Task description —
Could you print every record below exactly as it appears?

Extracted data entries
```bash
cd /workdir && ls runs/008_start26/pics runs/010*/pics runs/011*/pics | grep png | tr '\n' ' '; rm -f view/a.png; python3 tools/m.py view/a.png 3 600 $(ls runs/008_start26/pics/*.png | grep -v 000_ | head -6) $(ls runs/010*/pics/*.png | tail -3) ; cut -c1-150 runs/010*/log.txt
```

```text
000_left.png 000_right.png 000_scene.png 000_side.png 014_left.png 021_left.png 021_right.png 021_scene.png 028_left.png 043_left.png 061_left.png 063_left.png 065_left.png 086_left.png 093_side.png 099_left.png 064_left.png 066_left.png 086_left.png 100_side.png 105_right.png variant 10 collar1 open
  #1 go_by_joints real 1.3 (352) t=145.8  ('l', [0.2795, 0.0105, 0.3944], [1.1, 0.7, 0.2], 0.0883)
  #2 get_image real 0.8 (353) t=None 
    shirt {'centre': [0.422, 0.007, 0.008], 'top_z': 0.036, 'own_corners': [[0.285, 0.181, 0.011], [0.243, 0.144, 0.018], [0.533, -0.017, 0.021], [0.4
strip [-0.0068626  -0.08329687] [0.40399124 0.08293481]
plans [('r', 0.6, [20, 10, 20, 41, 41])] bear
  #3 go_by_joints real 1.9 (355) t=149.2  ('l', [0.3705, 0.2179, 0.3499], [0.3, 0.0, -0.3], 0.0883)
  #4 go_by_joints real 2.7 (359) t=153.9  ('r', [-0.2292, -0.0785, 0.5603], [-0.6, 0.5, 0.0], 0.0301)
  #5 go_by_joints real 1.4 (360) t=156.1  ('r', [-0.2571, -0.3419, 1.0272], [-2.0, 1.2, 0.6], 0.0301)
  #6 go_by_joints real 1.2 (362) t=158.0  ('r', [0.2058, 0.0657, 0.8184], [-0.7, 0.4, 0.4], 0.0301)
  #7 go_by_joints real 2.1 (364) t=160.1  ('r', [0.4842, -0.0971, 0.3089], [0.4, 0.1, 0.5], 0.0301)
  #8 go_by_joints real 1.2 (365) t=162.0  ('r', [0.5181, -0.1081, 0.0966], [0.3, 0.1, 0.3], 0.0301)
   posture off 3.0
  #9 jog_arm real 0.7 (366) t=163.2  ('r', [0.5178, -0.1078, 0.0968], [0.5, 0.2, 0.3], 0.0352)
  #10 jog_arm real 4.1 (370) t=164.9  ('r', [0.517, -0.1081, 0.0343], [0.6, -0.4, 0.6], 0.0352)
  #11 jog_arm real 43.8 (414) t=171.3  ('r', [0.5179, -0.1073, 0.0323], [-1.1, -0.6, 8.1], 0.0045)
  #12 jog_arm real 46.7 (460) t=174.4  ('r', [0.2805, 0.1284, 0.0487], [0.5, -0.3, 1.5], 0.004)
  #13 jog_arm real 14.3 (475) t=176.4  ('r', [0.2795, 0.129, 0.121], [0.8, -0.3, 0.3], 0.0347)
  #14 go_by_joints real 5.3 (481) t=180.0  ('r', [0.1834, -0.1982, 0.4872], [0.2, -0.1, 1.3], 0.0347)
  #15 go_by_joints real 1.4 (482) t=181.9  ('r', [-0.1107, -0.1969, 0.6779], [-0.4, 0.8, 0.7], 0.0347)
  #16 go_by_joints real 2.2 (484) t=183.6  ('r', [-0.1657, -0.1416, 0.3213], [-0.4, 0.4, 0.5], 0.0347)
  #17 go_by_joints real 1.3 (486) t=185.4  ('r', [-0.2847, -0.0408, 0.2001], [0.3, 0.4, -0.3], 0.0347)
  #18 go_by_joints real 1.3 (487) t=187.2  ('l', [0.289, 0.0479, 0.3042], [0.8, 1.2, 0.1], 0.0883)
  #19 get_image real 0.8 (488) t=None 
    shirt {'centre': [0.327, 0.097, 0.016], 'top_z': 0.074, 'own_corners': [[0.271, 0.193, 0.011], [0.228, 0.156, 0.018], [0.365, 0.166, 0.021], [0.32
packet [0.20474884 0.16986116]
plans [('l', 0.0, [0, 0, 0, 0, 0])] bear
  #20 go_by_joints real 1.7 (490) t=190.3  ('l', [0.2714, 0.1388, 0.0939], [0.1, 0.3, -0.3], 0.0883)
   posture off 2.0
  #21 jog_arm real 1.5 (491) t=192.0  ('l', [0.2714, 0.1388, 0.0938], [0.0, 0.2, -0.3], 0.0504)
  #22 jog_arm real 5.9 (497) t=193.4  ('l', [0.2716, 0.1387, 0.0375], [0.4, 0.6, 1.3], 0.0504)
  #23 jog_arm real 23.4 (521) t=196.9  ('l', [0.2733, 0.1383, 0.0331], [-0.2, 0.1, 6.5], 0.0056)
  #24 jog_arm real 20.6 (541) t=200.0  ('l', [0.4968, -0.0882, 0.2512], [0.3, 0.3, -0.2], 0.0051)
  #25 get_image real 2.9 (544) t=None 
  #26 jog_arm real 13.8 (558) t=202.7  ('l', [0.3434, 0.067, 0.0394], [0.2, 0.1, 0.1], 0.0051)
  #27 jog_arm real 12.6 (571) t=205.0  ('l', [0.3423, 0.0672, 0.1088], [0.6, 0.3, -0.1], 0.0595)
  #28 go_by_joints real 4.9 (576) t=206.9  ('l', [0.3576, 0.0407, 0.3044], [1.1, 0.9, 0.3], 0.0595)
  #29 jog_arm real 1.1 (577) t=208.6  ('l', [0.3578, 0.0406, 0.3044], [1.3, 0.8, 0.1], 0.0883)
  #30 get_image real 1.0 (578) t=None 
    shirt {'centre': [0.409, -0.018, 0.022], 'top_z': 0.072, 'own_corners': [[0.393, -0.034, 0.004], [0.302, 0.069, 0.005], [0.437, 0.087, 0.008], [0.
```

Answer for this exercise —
```bash
cd /workdir && ls runs/008_start26/pics runs/010*/pics runs/011*/pics | grep png | tr '\n' ' '; rm -f view/a.png; python3 tools/m.py view/a.png 3 600 $(ls runs/008_start26/pics/*.png | grep -v 000_ | head -6) $(ls runs/010*/pics/*.png | tail -3) ; cut -c1-150 runs/010*/log.txt
```

```text
000_left.png 000_right.png 000_scene.png 000_side.png 014_left.png 021_left.png 021_right.png 021_scene.png 028_left.png 043_left.png 061_left.png 063_left.png 065_left.png 086_left.png 093_side.png 099_left.png 064_left.png 066_left.png 086_left.png 100_side.png 105_right.png variant 10 collar1 open
  #1 go_by_joints real 1.3 (352) t=145.8  ('l', [0.2795, 0.0105, 0.3944], [1.1, 0.7, 0.2], 0.0883)
  #2 get_image real 0.8 (353) t=None 
    shirt {'centre': [0.422, 0.007, 0.008], 'top_z': 0.036, 'own_corners': [[0.285, 0.181, 0.011], [0.243, 0.144, 0.018], [0.533, -0.017, 0.021], [0.4
strip [-0.0068626  -0.08329687] [0.40399124 0.08293481]
plans [('r', 0.6, [20, 10, 20, 41, 41])] bear
  #3 go_by_joints real 1.9 (355) t=149.2  ('l', [0.3705, 0.2179, 0.3499], [0.3, 0.0, -0.3], 0.0883)
  #4 go_by_joints real 2.7 (359) t=153.9  ('r', [-0.2292, -0.0785, 0.5603], [-0.6, 0.5, 0.0], 0.0301)
  #5 go_by_joints real 1.4 (360) t=156.1  ('r', [-0.2571, -0.3419, 1.0272], [-2.0, 1.2, 0.6], 0.0301)
  #6 go_by_joints real 1.2 (362) t=158.0  ('r', [0.2058, 0.0657, 0.8184], [-0.7, 0.4, 0.4], 0.0301)
  #7 go_by_joints real 2.1 (364) t=160.1  ('r', [0.4842, -0.0971, 0.3089], [0.4, 0.1, 0.5], 0.0301)
  #8 go_by_joints real 1.2 (365) t=162.0  ('r', [0.5181, -0.1081, 0.0966], [0.3, 0.1, 0.3], 0.0301)
   posture off 3.0
  #9 jog_arm real 0.7 (366) t=163.2  ('r', [0.5178, -0.1078, 0.0968], [0.5, 0.2, 0.3], 0.0352)
  #10 jog_arm real 4.1 (370) t=164.9  ('r', [0.517, -0.1081, 0.0343], [0.6, -0.4, 0.6], 0.0352)
  #11 jog_arm real 43.8 (414) t=171.3  ('r', [0.5179, -0.1073, 0.0323], [-1.1, -0.6, 8.1], 0.0045)
  #12 jog_arm real 46.7 (460) t=174.4  ('r', [0.2805, 0.1284, 0.0487], [0.5, -0.3, 1.5], 0.004)
  #13 jog_arm real 14.3 (475) t=176.4  ('r', [0.2795, 0.129, 0.121], [0.8, -0.3, 0.3], 0.0347)
  #14 go_by_joints real 5.3 (481) t=180.0  ('r', [0.1834, -0.1982, 0.4872], [0.2, -0.1, 1.3], 0.0347)
  #15 go_by_joints real 1.4 (482) t=181.9  ('r', [-0.1107, -0.1969, 0.6779], [-0.4, 0.8, 0.7], 0.0347)
  #16 go_by_joints real 2.2 (484) t=183.6  ('r', [-0.1657, -0.1416, 0.3213], [-0.4, 0.4, 0.5], 0.0347)
  #17 go_by_joints real 1.3 (486) t=185.4  ('r', [-0.2847, -0.0408, 0.2001], [0.3, 0.4, -0.3], 0.0347)
  #18 go_by_joints real 1.3 (487) t=187.2  ('l', [0.289, 0.0479, 0.3042], [0.8, 1.2, 0.1], 0.0883)
  #19 get_image real 0.8 (488) t=None 
    shirt {'centre': [0.327, 0.097, 0.016], 'top_z': 0.074, 'own_corners': [[0.271, 0.193, 0.011], [0.228, 0.156, 0.018], [0.365, 0.166, 0.021], [0.32
packet [0.20474884 0.16986116]
plans [('l', 0.0, [0, 0, 0, 0, 0])] bear
  #20 go_by_joints real 1.7 (490) t=190.3  ('l', [0.2714, 0.1388, 0.0939], [0.1, 0.3, -0.3], 0.0883)
   posture off 2.0
  #21 jog_arm real 1.5 (491) t=192.0  ('l', [0.2714, 0.1388, 0.0938], [0.0, 0.2, -0.3], 0.0504)
  #22 jog_arm real 5.9 (497) t=193.4  ('l', [0.2716, 0.1387, 0.0375], [0.4, 0.6, 1.3], 0.0504)
  #23 jog_arm real 23.4 (521) t=196.9  ('l', [0.2733, 0.1383, 0.0331], [-0.2, 0.1, 6.5], 0.0056)
  #24 jog_arm real 20.6 (541) t=200.0  ('l', [0.4968, -0.0882, 0.2512], [0.3, 0.3, -0.2], 0.0051)
  #25 get_image real 2.9 (544) t=None 
  #26 jog_arm real 13.8 (558) t=202.7  ('l', [0.3434, 0.067, 0.0394], [0.2, 0.1, 0.1], 0.0051)
  #27 jog_arm real 12.6 (571) t=205.0  ('l', [0.3423, 0.0672, 0.1088], [0.6, 0.3, -0.1], 0.0595)
  #28 go_by_joints real 4.9 (576) t=206.9  ('l', [0.3576, 0.0407, 0.3044], [1.1, 0.9, 0.3], 0.0595)
  #29 jog_arm real 1.1 (577) t=208.6  ('l', [0.3578, 0.0406, 0.3044], [1.3, 0.8, 0.1], 0.0883)
  #30 get_image real 1.0 (578) t=None 
    shirt {'centre': [0.409, -0.018, 0.022], 'top_z': 0.072, 'own_corners': [[0.393, -0.034, 0.004], [0.302, 0.069, 0.005], [0.437, 0.087, 0.008], [0.
```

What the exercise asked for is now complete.